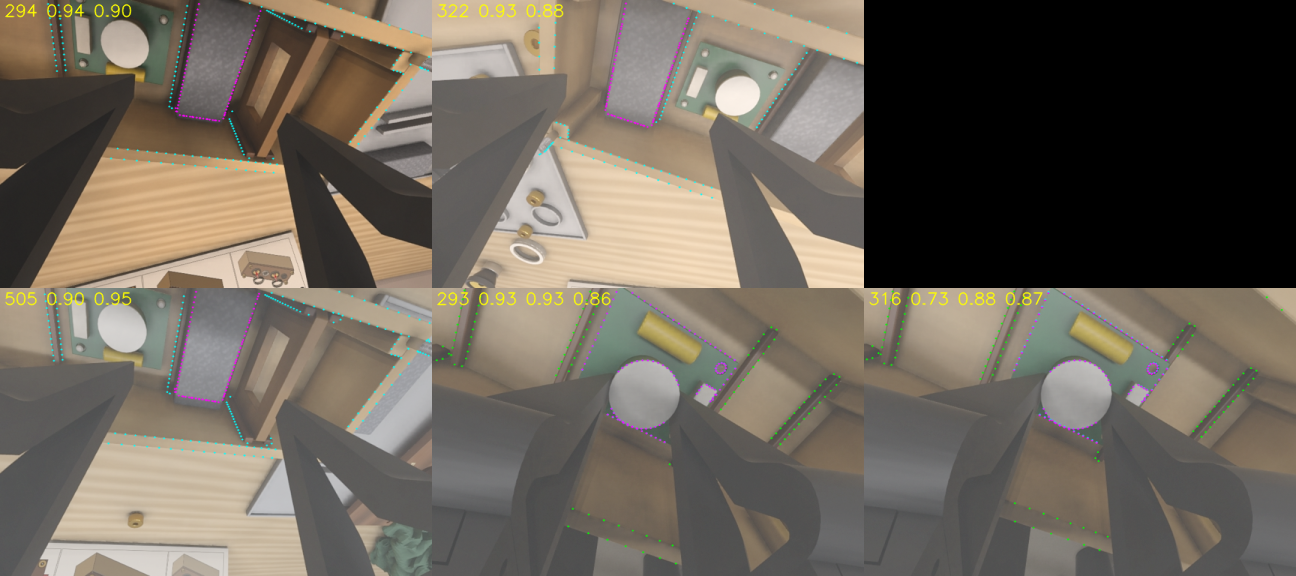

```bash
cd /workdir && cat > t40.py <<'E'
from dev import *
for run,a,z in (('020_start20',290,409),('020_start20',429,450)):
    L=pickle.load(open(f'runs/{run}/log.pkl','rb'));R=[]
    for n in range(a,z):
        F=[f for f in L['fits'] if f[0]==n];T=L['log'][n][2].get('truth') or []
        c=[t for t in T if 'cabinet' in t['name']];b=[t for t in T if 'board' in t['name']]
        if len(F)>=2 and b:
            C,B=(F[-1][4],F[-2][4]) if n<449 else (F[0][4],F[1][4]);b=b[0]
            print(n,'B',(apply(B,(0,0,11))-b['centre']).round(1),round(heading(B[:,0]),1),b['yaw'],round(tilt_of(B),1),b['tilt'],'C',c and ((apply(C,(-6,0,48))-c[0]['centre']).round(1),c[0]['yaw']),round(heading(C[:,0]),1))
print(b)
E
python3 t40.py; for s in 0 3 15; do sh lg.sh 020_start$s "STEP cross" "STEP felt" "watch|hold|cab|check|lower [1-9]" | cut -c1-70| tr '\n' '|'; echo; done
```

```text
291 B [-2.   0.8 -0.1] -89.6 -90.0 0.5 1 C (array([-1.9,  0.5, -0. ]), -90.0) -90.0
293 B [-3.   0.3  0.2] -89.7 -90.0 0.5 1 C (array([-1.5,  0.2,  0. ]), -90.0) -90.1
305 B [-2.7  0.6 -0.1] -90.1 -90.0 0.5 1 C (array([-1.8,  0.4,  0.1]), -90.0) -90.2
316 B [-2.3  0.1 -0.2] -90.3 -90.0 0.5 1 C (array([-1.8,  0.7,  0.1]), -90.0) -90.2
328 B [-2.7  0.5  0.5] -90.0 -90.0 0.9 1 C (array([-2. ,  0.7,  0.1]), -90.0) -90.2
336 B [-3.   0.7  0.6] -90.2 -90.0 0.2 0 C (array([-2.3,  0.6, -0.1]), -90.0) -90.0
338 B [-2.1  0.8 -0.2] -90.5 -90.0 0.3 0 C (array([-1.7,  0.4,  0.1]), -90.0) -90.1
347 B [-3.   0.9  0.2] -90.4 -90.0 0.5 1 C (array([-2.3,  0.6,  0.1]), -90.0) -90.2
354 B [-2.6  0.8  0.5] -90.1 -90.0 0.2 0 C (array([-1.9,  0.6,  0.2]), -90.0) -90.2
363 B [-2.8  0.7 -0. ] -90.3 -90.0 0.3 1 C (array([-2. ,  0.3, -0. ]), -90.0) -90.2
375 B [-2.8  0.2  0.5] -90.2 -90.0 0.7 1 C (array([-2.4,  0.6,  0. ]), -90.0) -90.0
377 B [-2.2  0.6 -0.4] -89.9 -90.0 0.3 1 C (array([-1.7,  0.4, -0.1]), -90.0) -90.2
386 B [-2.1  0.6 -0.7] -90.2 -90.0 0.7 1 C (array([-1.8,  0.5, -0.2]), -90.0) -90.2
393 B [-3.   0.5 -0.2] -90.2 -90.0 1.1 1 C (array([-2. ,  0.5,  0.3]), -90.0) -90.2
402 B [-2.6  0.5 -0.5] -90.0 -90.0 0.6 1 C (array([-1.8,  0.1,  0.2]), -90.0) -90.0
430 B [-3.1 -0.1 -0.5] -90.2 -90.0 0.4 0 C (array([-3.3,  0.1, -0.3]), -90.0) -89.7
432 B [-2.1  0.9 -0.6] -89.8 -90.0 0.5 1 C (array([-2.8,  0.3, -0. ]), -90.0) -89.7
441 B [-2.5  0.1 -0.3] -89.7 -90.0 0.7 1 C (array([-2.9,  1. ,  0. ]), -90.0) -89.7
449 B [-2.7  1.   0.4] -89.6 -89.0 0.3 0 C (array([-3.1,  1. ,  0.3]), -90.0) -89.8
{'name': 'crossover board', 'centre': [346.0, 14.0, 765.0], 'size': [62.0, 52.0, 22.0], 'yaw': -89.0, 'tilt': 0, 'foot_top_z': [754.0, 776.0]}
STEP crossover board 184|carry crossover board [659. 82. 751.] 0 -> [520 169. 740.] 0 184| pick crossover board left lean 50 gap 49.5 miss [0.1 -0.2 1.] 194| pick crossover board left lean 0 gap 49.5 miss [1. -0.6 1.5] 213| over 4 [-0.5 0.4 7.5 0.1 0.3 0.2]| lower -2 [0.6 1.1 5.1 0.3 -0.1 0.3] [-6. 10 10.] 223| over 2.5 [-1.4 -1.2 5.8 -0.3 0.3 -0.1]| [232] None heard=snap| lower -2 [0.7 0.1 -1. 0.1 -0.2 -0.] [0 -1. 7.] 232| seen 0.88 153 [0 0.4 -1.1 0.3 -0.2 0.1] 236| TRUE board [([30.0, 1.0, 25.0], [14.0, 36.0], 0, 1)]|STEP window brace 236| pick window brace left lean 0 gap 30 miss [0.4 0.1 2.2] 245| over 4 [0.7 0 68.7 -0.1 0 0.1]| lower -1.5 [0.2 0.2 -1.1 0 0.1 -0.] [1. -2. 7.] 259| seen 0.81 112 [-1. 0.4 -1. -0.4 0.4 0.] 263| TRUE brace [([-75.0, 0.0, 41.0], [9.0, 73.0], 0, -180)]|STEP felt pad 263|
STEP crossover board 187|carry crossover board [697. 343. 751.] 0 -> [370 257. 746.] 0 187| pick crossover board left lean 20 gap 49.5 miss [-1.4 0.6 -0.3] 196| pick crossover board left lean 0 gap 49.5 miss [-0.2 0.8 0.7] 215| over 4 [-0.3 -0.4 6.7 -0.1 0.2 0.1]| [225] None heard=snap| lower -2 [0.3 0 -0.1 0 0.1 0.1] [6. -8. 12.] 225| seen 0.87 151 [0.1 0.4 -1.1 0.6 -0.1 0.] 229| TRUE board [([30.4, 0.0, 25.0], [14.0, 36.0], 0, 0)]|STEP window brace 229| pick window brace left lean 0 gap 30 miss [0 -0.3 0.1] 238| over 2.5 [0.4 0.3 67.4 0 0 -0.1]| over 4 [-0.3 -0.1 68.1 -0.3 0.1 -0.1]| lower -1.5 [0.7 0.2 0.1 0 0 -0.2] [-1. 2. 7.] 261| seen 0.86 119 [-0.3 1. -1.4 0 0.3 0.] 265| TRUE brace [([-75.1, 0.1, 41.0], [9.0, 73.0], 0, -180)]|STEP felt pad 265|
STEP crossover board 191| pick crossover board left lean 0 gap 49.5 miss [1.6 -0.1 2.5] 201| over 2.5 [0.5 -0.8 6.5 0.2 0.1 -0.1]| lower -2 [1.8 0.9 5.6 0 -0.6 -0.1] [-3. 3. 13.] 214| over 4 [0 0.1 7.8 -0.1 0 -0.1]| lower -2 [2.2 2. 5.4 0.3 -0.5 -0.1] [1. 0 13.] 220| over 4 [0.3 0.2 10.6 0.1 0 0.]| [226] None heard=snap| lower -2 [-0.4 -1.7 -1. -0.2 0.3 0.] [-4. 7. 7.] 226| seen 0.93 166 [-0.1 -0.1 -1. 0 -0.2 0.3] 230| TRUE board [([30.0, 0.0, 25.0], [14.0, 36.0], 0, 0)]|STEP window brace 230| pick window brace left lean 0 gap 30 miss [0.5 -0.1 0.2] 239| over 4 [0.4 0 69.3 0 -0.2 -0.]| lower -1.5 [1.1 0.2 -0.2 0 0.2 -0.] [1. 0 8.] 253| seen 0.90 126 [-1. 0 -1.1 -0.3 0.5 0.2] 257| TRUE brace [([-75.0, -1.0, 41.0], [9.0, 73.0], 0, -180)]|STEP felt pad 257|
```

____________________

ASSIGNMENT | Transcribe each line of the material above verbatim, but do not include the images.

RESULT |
```bash
cd /workdir && cat > t40.py <<'E'
from dev import *
for run,a,z in (('020_start20',290,409),('020_start20',429,450)):
    L=pickle.load(open(f'runs/{run}/log.pkl','rb'));R=[]
    for n in range(a,z):
        F=[f for f in L['fits'] if f[0]==n];T=L['log'][n][2].get('truth') or []
        c=[t for t in T if 'cabinet' in t['name']];b=[t for t in T if 'board' in t['name']]
        if len(F)>=2 and b:
            C,B=(F[-1][4],F[-2][4]) if n<449 else (F[0][4],F[1][4]);b=b[0]
            print(n,'B',(apply(B,(0,0,11))-b['centre']).round(1),round(heading(B[:,0]),1),b['yaw'],round(tilt_of(B),1),b['tilt'],'C',c and ((apply(C,(-6,0,48))-c[0]['centre']).round(1),c[0]['yaw']),round(heading(C[:,0]),1))
print(b)
E
python3 t40.py; for s in 0 3 15; do sh lg.sh 020_start$s "STEP cross" "STEP felt" "watch|hold|cab|check|lower [1-9]" | cut -c1-70| tr '\n' '|'; echo; done
```

```text
291 B [-2.   0.8 -0.1] -89.6 -90.0 0.5 1 C (array([-1.9,  0.5, -0. ]), -90.0) -90.0
293 B [-3.   0.3  0.2] -89.7 -90.0 0.5 1 C (array([-1.5,  0.2,  0. ]), -90.0) -90.1
305 B [-2.7  0.6 -0.1] -90.1 -90.0 0.5 1 C (array([-1.8,  0.4,  0.1]), -90.0) -90.2
316 B [-2.3  0.1 -0.2] -90.3 -90.0 0.5 1 C (array([-1.8,  0.7,  0.1]), -90.0) -90.2
328 B [-2.7  0.5  0.5] -90.0 -90.0 0.9 1 C (array([-2. ,  0.7,  0.1]), -90.0) -90.2
336 B [-3.   0.7  0.6] -90.2 -90.0 0.2 0 C (array([-2.3,  0.6, -0.1]), -90.0) -90.0
338 B [-2.1  0.8 -0.2] -90.5 -90.0 0.3 0 C (array([-1.7,  0.4,  0.1]), -90.0) -90.1
347 B [-3.   0.9  0.2] -90.4 -90.0 0.5 1 C (array([-2.3,  0.6,  0.1]), -90.0) -90.2
354 B [-2.6  0.8  0.5] -90.1 -90.0 0.2 0 C (array([-1.9,  0.6,  0.2]), -90.0) -90.2
363 B [-2.8  0.7 -0. ] -90.3 -90.0 0.3 1 C (array([-2. ,  0.3, -0. ]), -90.0) -90.2
375 B [-2.8  0.2  0.5] -90.2 -90.0 0.7 1 C (array([-2.4,  0.6,  0. ]), -90.0) -90.0
377 B [-2.2  0.6 -0.4] -89.9 -90.0 0.3 1 C (array([-1.7,  0.4, -0.1]), -90.0) -90.2
386 B [-2.1  0.6 -0.7] -90.2 -90.0 0.7 1 C (array([-1.8,  0.5, -0.2]), -90.0) -90.2
393 B [-3.   0.5 -0.2] -90.2 -90.0 1.1 1 C (array([-2. ,  0.5,  0.3]), -90.0) -90.2
402 B [-2.6  0.5 -0.5] -90.0 -90.0 0.6 1 C (array([-1.8,  0.1,  0.2]), -90.0) -90.0
430 B [-3.1 -0.1 -0.5] -90.2 -90.0 0.4 0 C (array([-3.3,  0.1, -0.3]), -90.0) -89.7
432 B [-2.1  0.9 -0.6] -89.8 -90.0 0.5 1 C (array([-2.8,  0.3, -0. ]), -90.0) -89.7
441 B [-2.5  0.1 -0.3] -89.7 -90.0 0.7 1 C (array([-2.9,  1. ,  0. ]), -90.0) -89.7
449 B [-2.7  1.   0.4] -89.6 -89.0 0.3 0 C (array([-3.1,  1. ,  0.3]), -90.0) -89.8
{'name': 'crossover board', 'centre': [346.0, 14.0, 765.0], 'size': [62.0, 52.0, 22.0], 'yaw': -89.0, 'tilt': 0, 'foot_top_z': [754.0, 776.0]}
STEP crossover board 184|carry crossover board [659. 82. 751.] 0 -> [520 169. 740.] 0 184| pick crossover board left lean 50 gap 49.5 miss [0.1 -0.2 1.] 194| pick crossover board left lean 0 gap 49.5 miss [1. -0.6 1.5] 213| over 4 [-0.5 0.4 7.5 0.1 0.3 0.2]| lower -2 [0.6 1.1 5.1 0.3 -0.1 0.3] [-6. 10 10.] 223| over 2.5 [-1.4 -1.2 5.8 -0.3 0.3 -0.1]| [232] None heard=snap| lower -2 [0.7 0.1 -1. 0.1 -0.2 -0.] [0 -1. 7.] 232| seen 0.88 153 [0 0.4 -1.1 0.3 -0.2 0.1] 236| TRUE board [([30.0, 1.0, 25.0], [14.0, 36.0], 0, 1)]|STEP window brace 236| pick window brace left lean 0 gap 30 miss [0.4 0.1 2.2] 245| over 4 [0.7 0 68.7 -0.1 0 0.1]| lower -1.5 [0.2 0.2 -1.1 0 0.1 -0.] [1. -2. 7.] 259| seen 0.81 112 [-1. 0.4 -1. -0.4 0.4 0.] 263| TRUE brace [([-75.0, 0.0, 41.0], [9.0, 73.0], 0, -180)]|STEP felt pad 263|
STEP crossover board 187|carry crossover board [697. 343. 751.] 0 -> [370 257. 746.] 0 187| pick crossover board left lean 20 gap 49.5 miss [-1.4 0.6 -0.3] 196| pick crossover board left lean 0 gap 49.5 miss [-0.2 0.8 0.7] 215| over 4 [-0.3 -0.4 6.7 -0.1 0.2 0.1]| [225] None heard=snap| lower -2 [0.3 0 -0.1 0 0.1 0.1] [6. -8. 12.] 225| seen 0.87 151 [0.1 0.4 -1.1 0.6 -0.1 0.] 229| TRUE board [([30.4, 0.0, 25.0], [14.0, 36.0], 0, 0)]|STEP window brace 229| pick window brace left lean 0 gap 30 miss [0 -0.3 0.1] 238| over 2.5 [0.4 0.3 67.4 0 0 -0.1]| over 4 [-0.3 -0.1 68.1 -0.3 0.1 -0.1]| lower -1.5 [0.7 0.2 0.1 0 0 -0.2] [-1. 2. 7.] 261| seen 0.86 119 [-0.3 1. -1.4 0 0.3 0.] 265| TRUE brace [([-75.1, 0.1, 41.0], [9.0, 73.0], 0, -180)]|STEP felt pad 265|
STEP crossover board 191| pick crossover board left lean 0 gap 49.5 miss [1.6 -0.1 2.5] 201| over 2.5 [0.5 -0.8 6.5 0.2 0.1 -0.1]| lower -2 [1.8 0.9 5.6 0 -0.6 -0.1] [-3. 3. 13.] 214| over 4 [0 0.1 7.8 -0.1 0 -0.1]| lower -2 [2.2 2. 5.4 0.3 -0.5 -0.1] [1. 0 13.] 220| over 4 [0.3 0.2 10.6 0.1 0 0.]| [226] None heard=snap| lower -2 [-0.4 -1.7 -1. -0.2 0.3 0.] [-4. 7. 7.] 226| seen 0.93 166 [-0.1 -0.1 -1. 0 -0.2 0.3] 230| TRUE board [([30.0, 0.0, 25.0], [14.0, 36.0], 0, 0)]|STEP window brace 230| pick window brace left lean 0 gap 30 miss [0.5 -0.1 0.2] 239| over 4 [0.4 0 69.3 0 -0.2 -0.]| lower -1.5 [1.1 0.2 -0.2 0 0.2 -0.] [1. 0 8.] 253| seen 0.90 126 [-1. 0 -1.1 -0.3 0.5 0.2] 257| TRUE brace [([-75.0, -1.0, 41.0], [9.0, 73.0], 0, -180)]|STEP felt pad 257|
```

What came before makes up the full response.